Visitors to the Chesapeake Bay Maritime Museum (CBMM) can learn a lot about the Bay’s oyster heritage, but they’ve never been able to watch oysters actually grow in the Bay. Until now.
CBMM has just unveiled a brand-new living oyster bed, where visitors can get an up-close look at how oyster spat grow into mature oysters.
Local oyster farm Mudgies donated the oysters and the labor to the museum, to build a foundation for a living bed at CBMM’s Waterman’s Wharf. A group of watermen helped install the beginnings of the bed.

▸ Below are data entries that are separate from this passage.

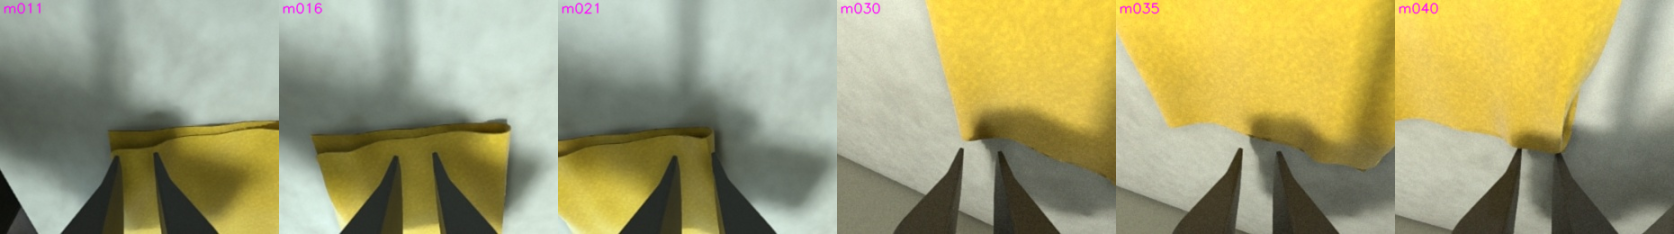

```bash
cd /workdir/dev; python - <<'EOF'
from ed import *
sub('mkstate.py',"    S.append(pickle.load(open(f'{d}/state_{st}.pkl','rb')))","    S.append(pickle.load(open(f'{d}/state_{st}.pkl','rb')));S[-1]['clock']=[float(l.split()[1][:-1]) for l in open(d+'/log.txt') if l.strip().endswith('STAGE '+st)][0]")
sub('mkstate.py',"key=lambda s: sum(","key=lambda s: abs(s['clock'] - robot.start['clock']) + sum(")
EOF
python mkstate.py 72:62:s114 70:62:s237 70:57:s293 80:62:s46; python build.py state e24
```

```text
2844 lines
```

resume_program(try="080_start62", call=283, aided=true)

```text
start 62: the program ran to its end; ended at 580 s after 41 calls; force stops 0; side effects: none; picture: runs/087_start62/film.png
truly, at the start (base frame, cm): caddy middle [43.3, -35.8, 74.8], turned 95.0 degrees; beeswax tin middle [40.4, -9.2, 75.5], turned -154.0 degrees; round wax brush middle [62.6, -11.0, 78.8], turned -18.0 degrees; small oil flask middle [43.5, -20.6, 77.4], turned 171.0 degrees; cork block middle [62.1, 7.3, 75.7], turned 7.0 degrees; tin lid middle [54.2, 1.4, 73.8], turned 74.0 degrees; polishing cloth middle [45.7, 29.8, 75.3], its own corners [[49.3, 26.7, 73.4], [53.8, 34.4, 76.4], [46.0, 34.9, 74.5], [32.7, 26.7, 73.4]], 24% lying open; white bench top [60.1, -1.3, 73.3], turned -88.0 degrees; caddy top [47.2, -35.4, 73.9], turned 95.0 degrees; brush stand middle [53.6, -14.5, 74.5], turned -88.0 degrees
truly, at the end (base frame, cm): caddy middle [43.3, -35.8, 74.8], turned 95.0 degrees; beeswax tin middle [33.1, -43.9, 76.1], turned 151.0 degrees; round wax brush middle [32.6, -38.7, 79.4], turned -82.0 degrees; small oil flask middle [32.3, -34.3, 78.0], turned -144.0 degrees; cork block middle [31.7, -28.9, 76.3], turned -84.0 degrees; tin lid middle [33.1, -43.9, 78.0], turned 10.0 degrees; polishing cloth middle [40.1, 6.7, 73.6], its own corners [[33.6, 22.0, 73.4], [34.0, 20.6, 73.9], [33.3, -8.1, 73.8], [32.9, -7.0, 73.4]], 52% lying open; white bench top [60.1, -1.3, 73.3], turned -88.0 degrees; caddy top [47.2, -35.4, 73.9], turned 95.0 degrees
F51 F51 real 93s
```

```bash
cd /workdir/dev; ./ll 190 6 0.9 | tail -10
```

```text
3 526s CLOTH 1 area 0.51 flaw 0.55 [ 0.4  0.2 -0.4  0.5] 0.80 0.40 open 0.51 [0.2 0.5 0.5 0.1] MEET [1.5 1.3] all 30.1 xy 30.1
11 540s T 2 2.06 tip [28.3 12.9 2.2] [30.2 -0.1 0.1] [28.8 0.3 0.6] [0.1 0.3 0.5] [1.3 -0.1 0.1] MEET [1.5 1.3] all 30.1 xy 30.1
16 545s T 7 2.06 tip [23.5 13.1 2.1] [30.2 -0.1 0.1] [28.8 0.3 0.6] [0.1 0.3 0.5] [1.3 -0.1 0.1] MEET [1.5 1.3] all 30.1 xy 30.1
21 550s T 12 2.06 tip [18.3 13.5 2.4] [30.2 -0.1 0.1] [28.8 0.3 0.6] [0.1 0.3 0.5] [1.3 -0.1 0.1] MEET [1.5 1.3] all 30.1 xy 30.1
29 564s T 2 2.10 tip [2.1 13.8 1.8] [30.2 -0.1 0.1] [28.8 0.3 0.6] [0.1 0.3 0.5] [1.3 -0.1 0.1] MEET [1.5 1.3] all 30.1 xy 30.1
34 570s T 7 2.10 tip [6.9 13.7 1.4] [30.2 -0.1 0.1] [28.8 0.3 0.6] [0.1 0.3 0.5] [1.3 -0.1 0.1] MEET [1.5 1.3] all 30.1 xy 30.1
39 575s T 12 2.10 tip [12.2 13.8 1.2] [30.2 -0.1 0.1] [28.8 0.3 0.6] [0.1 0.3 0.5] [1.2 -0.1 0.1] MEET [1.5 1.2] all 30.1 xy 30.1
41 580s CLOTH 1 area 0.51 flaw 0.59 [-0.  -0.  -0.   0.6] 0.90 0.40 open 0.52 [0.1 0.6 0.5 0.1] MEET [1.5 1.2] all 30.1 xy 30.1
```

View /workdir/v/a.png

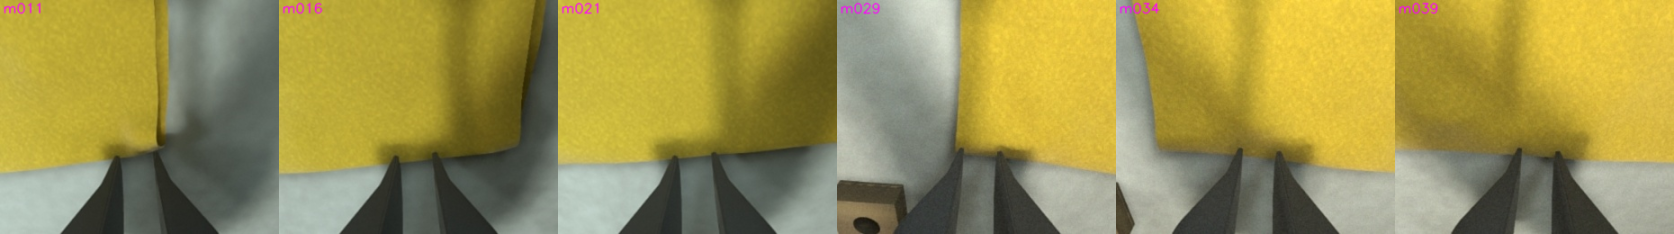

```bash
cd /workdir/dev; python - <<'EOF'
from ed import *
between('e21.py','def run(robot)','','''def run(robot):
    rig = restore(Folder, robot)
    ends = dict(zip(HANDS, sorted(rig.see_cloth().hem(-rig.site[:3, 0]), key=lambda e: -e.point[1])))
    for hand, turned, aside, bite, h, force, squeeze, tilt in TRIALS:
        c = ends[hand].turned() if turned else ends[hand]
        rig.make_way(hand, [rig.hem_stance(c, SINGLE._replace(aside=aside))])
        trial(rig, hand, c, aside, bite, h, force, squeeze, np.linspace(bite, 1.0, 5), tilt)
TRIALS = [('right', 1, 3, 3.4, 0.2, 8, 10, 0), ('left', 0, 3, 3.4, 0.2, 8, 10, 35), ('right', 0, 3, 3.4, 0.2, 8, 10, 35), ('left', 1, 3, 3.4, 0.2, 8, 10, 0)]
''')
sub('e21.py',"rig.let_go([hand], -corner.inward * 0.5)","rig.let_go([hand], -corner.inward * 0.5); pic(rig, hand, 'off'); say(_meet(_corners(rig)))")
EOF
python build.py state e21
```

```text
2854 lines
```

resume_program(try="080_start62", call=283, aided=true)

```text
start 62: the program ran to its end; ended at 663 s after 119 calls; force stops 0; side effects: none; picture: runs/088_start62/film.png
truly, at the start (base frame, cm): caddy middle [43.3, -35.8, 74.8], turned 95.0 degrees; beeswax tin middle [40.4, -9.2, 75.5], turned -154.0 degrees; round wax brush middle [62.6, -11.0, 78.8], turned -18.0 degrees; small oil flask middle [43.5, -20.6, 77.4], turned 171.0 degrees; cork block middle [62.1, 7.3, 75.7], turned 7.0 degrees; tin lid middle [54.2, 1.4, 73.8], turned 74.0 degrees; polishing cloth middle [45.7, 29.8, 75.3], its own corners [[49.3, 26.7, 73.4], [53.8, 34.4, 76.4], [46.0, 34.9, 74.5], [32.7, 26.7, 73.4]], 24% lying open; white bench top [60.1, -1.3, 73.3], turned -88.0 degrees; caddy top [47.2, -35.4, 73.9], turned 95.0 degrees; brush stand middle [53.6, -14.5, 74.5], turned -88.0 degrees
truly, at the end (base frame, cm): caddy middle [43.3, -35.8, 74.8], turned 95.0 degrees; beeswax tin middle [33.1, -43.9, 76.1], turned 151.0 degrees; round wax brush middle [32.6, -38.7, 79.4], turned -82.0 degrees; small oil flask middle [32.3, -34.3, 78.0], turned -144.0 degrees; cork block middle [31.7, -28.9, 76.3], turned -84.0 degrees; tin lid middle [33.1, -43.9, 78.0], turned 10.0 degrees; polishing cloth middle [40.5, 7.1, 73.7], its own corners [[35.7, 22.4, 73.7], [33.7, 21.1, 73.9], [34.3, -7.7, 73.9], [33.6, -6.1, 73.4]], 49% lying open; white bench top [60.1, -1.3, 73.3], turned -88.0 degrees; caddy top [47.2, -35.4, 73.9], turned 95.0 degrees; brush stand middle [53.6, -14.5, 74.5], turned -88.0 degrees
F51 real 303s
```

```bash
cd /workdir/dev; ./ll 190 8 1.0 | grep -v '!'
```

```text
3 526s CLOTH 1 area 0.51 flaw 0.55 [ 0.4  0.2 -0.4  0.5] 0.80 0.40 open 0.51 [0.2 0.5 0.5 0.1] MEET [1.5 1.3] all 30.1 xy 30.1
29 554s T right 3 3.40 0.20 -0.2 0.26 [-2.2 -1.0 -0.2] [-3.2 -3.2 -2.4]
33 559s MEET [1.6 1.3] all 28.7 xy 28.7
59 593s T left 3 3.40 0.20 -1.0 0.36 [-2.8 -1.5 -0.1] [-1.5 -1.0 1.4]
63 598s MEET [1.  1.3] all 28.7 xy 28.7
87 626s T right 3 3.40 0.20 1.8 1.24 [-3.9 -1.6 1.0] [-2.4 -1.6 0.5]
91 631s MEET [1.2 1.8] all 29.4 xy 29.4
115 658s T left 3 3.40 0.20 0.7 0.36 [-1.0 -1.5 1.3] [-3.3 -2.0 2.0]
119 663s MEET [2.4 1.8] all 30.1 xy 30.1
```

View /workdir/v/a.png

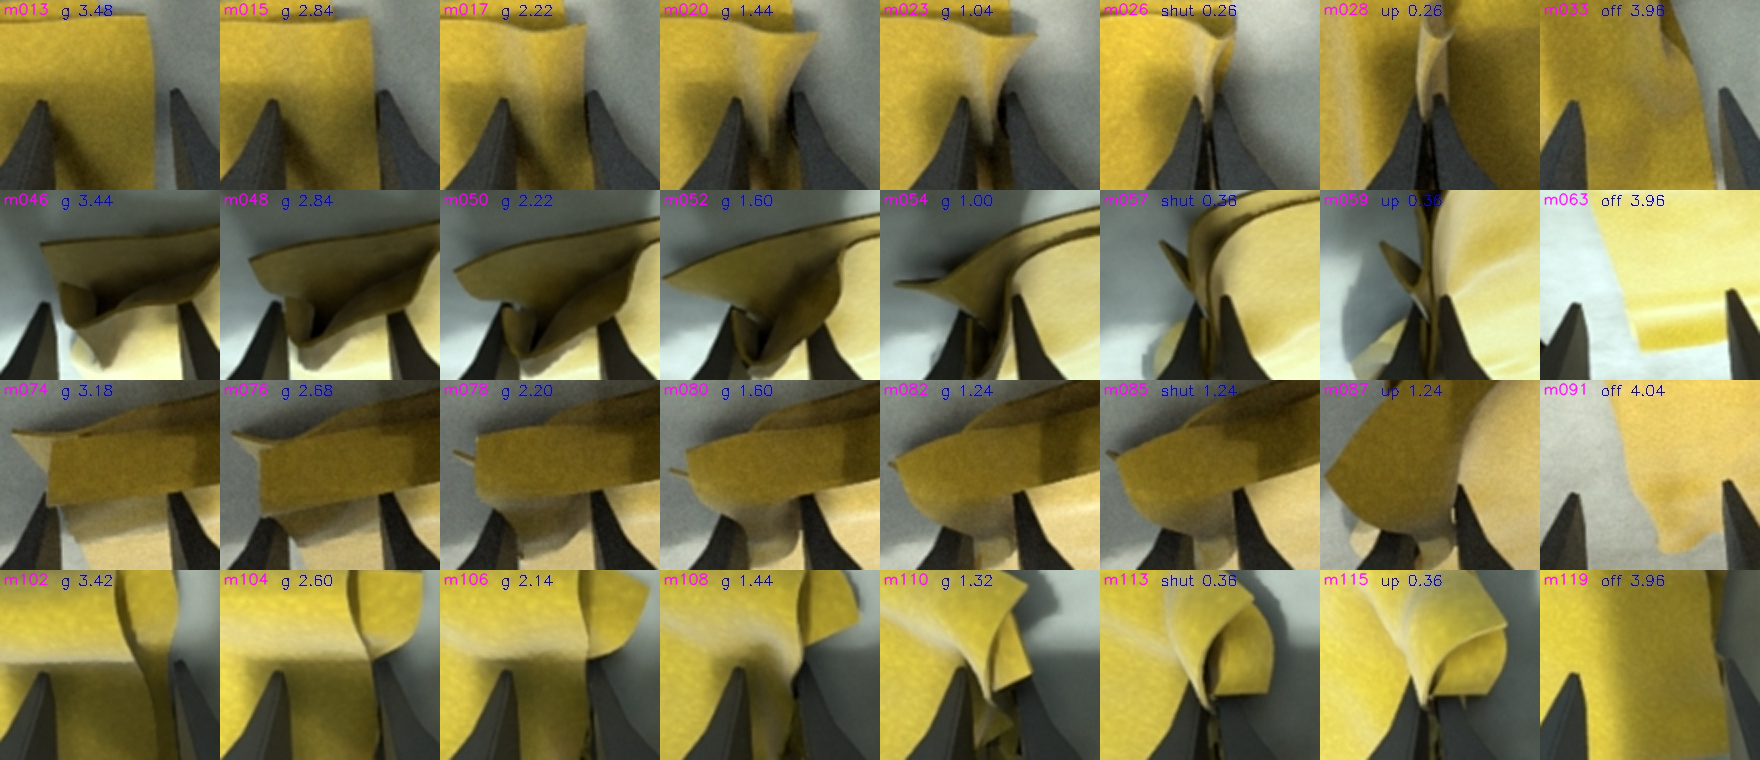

Waterman’s Wharf is a re-created crabber’s shanty where CBMM guests can try their hand at many of the seafood harvesting activities of a Chesapeake Bay waterman. Outside the shanty are Chesapeake Bay workboats—the Hooper Island draketail Martha, the Pot Pie Jackson skiff, the 1912 tugboat Delaware, and Volunteer, a replica Smith Island crab scraper.
“CBMM is excited to be collaborating with local organizations to educate our guests with living exhibitions,” said CBMM Director of Education & Associate Curator Kate Livie. “Oysters are a large part of the Bay’s history, as well as the history of CBMM, and creating this living oyster bed adds authenticity to a fun and educational experience.”
The living oyster bed exhibit comes just in time for the 8th annual Watermen’s Appreciation Day, a fundraiser to benefit CBMM and the Talbot Watermen Association. It takes place August 13, with a “spirited boat docking contest,” crabs, and live music.